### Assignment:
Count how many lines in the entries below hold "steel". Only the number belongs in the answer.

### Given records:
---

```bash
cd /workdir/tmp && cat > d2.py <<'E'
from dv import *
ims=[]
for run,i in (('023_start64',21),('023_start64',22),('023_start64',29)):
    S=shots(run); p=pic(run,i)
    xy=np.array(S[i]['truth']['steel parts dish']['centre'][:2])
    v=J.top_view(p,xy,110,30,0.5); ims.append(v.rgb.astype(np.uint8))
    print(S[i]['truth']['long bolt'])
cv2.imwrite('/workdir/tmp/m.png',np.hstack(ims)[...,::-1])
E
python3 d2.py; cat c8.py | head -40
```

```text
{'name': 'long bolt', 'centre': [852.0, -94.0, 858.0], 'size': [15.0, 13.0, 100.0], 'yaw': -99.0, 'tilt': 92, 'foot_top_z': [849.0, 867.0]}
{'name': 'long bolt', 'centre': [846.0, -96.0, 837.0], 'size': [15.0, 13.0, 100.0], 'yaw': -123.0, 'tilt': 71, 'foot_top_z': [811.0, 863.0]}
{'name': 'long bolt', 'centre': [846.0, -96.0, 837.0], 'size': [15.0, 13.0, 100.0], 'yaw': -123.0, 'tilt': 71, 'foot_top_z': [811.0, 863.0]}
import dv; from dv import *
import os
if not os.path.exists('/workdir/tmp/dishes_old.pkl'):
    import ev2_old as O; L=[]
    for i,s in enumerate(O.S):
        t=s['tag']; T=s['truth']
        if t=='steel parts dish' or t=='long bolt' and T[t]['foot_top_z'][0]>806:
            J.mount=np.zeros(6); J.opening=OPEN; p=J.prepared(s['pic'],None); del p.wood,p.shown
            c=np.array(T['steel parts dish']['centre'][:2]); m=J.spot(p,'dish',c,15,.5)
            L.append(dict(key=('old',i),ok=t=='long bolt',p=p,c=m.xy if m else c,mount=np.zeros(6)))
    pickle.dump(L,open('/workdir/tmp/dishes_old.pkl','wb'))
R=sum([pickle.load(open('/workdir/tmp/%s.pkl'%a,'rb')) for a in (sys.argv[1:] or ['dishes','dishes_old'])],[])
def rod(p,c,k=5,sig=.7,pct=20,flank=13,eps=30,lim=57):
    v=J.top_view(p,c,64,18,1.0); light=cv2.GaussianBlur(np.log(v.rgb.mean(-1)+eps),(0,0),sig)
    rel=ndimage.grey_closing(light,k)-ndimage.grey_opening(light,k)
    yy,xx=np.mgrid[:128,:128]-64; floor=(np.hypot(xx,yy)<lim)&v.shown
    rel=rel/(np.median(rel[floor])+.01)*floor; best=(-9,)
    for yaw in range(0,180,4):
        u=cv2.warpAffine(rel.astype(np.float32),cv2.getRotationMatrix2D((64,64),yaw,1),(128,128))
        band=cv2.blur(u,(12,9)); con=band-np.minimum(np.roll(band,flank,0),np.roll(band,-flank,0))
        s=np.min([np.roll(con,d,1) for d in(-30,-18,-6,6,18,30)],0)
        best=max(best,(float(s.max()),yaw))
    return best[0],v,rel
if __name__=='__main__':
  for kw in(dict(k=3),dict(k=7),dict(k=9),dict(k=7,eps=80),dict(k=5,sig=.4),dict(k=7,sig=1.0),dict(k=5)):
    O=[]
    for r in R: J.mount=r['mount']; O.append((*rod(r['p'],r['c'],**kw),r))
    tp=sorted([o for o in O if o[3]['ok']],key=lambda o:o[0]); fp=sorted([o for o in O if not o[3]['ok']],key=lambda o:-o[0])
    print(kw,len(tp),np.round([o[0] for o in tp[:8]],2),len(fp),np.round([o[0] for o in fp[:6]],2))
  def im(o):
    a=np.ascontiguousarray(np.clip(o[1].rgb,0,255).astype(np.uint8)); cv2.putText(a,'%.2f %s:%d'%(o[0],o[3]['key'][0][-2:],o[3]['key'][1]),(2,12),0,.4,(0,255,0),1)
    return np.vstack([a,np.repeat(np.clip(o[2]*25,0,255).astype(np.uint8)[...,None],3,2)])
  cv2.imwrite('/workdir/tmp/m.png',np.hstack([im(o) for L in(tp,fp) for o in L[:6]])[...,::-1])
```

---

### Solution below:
3